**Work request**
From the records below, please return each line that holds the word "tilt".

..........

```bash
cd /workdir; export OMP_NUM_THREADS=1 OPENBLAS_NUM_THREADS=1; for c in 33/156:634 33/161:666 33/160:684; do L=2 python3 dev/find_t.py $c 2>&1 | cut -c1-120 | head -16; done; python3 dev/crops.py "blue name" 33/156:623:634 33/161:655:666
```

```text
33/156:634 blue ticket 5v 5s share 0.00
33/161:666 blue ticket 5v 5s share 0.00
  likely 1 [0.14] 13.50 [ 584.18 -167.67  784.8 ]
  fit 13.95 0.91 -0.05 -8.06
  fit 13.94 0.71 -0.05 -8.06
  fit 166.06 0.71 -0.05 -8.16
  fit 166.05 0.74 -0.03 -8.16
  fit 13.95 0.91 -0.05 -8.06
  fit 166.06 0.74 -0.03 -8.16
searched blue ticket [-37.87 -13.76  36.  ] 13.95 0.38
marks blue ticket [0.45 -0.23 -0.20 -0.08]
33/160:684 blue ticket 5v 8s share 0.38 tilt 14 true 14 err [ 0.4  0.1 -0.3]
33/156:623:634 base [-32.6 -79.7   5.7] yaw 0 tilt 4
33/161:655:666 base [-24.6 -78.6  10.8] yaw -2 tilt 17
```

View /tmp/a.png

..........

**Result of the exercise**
33/160:684 blue ticket 5v 8s share 0.38 tilt 14 true 14 err [ 0.4  0.1 -0.3]
33/156:623:634 base [-32.6 -79.7   5.7] yaw 0 tilt 4
33/161:655:666 base [-24.6 -78.6  10.8] yaw -2 tilt 17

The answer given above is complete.